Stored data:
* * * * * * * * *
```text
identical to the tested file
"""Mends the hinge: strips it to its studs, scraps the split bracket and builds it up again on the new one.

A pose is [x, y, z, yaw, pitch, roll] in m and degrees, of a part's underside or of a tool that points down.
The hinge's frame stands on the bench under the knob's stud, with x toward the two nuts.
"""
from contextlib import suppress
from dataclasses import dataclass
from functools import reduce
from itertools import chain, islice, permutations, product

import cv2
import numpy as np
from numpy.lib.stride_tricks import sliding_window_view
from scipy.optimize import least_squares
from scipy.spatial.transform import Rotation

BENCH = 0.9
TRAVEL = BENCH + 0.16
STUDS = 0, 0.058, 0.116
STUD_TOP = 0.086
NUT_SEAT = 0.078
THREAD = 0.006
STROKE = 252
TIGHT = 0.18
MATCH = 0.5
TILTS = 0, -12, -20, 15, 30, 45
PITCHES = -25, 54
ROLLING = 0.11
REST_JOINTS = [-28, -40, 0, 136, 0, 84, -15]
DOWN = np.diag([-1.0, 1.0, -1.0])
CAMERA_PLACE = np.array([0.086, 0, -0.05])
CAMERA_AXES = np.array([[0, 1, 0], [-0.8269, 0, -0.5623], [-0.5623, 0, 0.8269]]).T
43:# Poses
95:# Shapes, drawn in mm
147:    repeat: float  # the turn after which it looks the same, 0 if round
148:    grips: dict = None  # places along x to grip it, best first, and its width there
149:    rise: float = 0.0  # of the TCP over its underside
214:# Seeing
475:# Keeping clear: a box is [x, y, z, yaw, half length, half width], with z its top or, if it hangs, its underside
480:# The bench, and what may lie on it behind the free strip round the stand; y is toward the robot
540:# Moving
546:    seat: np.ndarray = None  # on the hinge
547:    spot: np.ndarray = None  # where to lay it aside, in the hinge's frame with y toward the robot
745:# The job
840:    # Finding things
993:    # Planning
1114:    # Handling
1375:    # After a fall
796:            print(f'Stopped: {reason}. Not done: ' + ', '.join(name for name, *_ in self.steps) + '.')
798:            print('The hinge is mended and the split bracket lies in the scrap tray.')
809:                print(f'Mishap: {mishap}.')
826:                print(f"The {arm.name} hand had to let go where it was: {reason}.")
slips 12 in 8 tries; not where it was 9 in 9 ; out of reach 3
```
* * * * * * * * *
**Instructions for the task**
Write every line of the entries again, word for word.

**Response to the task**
```text
identical to the tested file
"""Mends the hinge: strips it to its studs, scraps the split bracket and builds it up again on the new one.

A pose is [x, y, z, yaw, pitch, roll] in m and degrees, of a part's underside or of a tool that points down.
The hinge's frame stands on the bench under the knob's stud, with x toward the two nuts.
"""
from contextlib import suppress
from dataclasses import dataclass
from functools import reduce
from itertools import chain, islice, permutations, product

import cv2
import numpy as np
from numpy.lib.stride_tricks import sliding_window_view
from scipy.optimize import least_squares
from scipy.spatial.transform import Rotation

BENCH = 0.9
TRAVEL = BENCH + 0.16
STUDS = 0, 0.058, 0.116
STUD_TOP = 0.086
NUT_SEAT = 0.078
THREAD = 0.006
STROKE = 252
TIGHT = 0.18
MATCH = 0.5
TILTS = 0, -12, -20, 15, 30, 45
PITCHES = -25, 54
ROLLING = 0.11
REST_JOINTS = [-28, -40, 0, 136, 0, 84, -15]
DOWN = np.diag([-1.0, 1.0, -1.0])
CAMERA_PLACE = np.array([0.086, 0, -0.05])
CAMERA_AXES = np.array([[0, 1, 0], [-0.8269, 0, -0.5623], [-0.5623, 0, 0.8269]]).T
43:# Poses
95:# Shapes, drawn in mm
147:    repeat: float  # the turn after which it looks the same, 0 if round
148:    grips: dict = None  # places along x to grip it, best first, and its width there
149:    rise: float = 0.0  # of the TCP over its underside
214:# Seeing
475:# Keeping clear: a box is [x, y, z, yaw, half length, half width], with z its top or, if it hangs, its underside
480:# The bench, and what may lie on it behind the free strip round the stand; y is toward the robot
540:# Moving
546:    seat: np.ndarray = None  # on the hinge
547:    spot: np.ndarray = None  # where to lay it aside, in the hinge's frame with y toward the robot
745:# The job
840:    # Finding things
993:    # Planning
1114:    # Handling
1375:    # After a fall
796:            print(f'Stopped: {reason}. Not done: ' + ', '.join(name for name, *_ in self.steps) + '.')
798:            print('The hinge is mended and the split bracket lies in the scrap tray.')
809:                print(f'Mishap: {mishap}.')
826:                print(f"The {arm.name} hand had to let go where it was: {reason}.")
slips 12 in 8 tries; not where it was 9 in 9 ; out of reach 3
```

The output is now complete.